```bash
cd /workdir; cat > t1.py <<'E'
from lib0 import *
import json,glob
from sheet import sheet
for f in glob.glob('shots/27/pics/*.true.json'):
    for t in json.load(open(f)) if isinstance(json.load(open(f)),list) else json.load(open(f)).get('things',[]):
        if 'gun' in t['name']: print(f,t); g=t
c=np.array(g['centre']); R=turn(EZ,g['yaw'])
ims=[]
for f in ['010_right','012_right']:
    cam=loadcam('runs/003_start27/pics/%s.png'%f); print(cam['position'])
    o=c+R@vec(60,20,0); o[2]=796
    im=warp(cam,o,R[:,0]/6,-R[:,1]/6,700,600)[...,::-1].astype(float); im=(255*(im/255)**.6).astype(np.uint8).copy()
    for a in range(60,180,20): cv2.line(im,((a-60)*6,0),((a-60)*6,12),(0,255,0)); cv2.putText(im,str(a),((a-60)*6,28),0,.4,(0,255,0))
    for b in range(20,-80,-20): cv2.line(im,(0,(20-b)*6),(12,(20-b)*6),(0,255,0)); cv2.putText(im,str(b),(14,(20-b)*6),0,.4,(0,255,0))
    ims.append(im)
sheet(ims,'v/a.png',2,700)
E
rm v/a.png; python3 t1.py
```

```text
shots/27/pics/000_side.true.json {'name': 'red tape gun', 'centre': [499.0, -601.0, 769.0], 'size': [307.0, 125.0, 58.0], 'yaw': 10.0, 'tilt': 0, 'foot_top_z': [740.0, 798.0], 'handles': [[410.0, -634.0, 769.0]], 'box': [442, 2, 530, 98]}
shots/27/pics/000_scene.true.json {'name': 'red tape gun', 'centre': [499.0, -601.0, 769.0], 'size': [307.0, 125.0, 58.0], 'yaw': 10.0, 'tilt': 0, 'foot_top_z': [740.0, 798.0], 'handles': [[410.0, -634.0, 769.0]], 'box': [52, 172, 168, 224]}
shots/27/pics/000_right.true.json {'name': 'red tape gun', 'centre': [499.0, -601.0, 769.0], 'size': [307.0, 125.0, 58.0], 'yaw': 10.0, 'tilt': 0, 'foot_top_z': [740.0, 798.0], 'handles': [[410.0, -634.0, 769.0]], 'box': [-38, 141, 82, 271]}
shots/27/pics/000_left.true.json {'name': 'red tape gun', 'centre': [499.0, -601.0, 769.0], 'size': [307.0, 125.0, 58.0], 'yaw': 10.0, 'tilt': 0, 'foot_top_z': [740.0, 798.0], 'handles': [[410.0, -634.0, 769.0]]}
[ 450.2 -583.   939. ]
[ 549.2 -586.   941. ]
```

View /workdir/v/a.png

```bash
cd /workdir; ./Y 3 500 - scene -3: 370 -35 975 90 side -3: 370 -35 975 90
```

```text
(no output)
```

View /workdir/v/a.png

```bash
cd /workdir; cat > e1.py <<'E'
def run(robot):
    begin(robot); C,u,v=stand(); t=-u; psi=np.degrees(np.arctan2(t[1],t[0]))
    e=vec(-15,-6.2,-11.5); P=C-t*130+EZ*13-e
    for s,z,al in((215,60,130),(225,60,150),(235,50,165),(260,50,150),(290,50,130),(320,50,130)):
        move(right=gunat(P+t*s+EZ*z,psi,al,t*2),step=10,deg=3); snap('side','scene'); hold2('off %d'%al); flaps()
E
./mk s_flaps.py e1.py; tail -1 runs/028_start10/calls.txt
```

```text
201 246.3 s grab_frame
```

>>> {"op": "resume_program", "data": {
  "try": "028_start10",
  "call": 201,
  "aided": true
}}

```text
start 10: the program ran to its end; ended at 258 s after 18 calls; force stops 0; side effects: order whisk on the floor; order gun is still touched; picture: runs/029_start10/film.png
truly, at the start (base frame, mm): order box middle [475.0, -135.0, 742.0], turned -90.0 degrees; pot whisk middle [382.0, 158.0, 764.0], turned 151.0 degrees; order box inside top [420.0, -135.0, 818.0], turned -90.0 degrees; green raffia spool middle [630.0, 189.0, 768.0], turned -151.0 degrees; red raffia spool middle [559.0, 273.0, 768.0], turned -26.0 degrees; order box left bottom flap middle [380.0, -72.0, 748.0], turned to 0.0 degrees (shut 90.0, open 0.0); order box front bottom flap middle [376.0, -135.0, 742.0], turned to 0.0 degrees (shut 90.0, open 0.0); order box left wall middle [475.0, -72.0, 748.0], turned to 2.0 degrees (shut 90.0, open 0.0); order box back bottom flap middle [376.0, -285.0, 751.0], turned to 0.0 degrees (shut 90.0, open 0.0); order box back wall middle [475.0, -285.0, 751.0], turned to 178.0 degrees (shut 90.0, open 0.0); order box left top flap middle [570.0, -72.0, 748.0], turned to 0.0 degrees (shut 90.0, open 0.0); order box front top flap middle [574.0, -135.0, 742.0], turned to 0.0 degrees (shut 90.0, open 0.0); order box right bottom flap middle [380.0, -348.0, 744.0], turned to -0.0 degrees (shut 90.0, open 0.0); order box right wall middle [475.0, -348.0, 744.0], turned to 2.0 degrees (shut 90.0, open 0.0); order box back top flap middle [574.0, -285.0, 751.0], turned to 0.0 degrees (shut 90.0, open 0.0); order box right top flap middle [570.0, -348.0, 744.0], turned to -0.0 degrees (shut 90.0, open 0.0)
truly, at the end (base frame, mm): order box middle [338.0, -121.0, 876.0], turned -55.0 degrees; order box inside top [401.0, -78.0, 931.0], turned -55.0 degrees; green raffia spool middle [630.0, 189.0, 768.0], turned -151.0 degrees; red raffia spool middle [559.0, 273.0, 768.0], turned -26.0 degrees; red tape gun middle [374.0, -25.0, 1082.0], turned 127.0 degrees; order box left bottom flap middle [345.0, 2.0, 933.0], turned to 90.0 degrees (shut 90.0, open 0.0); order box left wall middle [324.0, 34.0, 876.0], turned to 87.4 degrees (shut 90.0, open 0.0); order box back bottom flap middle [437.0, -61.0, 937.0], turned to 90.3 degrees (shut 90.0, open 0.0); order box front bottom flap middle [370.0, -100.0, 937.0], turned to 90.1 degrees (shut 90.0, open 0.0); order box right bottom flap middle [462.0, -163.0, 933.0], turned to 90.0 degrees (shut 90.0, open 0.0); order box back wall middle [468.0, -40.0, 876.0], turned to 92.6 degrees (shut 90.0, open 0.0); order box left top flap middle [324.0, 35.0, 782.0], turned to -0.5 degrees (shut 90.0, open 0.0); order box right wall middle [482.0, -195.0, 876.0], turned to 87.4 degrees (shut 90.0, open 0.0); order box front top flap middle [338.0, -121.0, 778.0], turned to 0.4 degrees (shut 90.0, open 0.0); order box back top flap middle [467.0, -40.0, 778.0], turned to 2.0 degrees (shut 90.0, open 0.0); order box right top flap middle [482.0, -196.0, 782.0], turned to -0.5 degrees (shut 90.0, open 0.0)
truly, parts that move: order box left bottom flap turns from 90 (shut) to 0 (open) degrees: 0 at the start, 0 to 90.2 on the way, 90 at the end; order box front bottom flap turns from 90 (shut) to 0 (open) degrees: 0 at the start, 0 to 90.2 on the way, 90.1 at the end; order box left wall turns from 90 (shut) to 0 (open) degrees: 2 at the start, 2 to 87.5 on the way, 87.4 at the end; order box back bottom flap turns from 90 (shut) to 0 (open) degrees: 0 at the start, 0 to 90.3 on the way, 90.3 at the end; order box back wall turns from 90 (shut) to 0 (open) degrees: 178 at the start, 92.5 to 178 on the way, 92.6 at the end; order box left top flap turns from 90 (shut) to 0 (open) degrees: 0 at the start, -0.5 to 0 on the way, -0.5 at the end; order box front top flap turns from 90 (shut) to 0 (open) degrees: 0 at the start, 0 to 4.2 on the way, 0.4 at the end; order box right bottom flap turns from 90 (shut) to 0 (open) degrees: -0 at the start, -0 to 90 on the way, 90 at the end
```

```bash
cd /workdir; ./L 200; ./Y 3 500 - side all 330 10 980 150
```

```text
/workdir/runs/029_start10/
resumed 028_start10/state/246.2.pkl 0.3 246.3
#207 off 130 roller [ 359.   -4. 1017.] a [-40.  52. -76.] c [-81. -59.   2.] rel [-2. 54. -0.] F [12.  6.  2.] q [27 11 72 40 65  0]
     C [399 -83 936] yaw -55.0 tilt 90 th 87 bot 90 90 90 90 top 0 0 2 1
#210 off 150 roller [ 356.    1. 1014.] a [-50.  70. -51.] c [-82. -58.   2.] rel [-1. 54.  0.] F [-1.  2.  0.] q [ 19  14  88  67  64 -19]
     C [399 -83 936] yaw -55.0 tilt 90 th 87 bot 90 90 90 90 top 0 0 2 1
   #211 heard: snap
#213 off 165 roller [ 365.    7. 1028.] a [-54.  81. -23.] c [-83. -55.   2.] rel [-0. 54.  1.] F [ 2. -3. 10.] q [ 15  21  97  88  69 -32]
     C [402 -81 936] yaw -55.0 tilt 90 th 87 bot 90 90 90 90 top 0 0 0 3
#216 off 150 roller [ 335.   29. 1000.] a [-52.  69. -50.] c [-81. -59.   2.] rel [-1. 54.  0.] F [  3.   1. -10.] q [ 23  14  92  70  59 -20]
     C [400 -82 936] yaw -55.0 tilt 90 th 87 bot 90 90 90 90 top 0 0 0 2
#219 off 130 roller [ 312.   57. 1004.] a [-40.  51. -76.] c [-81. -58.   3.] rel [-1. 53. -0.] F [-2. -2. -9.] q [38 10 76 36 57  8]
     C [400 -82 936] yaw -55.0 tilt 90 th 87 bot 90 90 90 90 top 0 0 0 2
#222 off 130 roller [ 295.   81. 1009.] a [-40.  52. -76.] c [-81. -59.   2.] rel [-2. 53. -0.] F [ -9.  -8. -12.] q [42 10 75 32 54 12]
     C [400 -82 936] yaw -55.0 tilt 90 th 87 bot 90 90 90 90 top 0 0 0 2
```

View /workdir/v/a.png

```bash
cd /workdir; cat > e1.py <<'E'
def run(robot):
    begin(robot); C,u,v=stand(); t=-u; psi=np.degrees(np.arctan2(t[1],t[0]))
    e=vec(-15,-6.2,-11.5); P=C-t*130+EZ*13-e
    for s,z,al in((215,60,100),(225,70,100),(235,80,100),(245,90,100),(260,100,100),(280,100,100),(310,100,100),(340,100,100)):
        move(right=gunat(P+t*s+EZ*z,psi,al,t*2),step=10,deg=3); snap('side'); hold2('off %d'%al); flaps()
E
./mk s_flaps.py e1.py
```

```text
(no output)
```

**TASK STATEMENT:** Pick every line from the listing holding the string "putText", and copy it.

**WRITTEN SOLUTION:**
    for a in range(60,180,20): cv2.line(im,((a-60)*6,0),((a-60)*6,12),(0,255,0)); cv2.putText(im,str(a),((a-60)*6,28),0,.4,(0,255,0))
    for b in range(20,-80,-20): cv2.line(im,(0,(20-b)*6),(12,(20-b)*6),(0,255,0)); cv2.putText(im,str(b),(14,(20-b)*6),0,.4,(0,255,0))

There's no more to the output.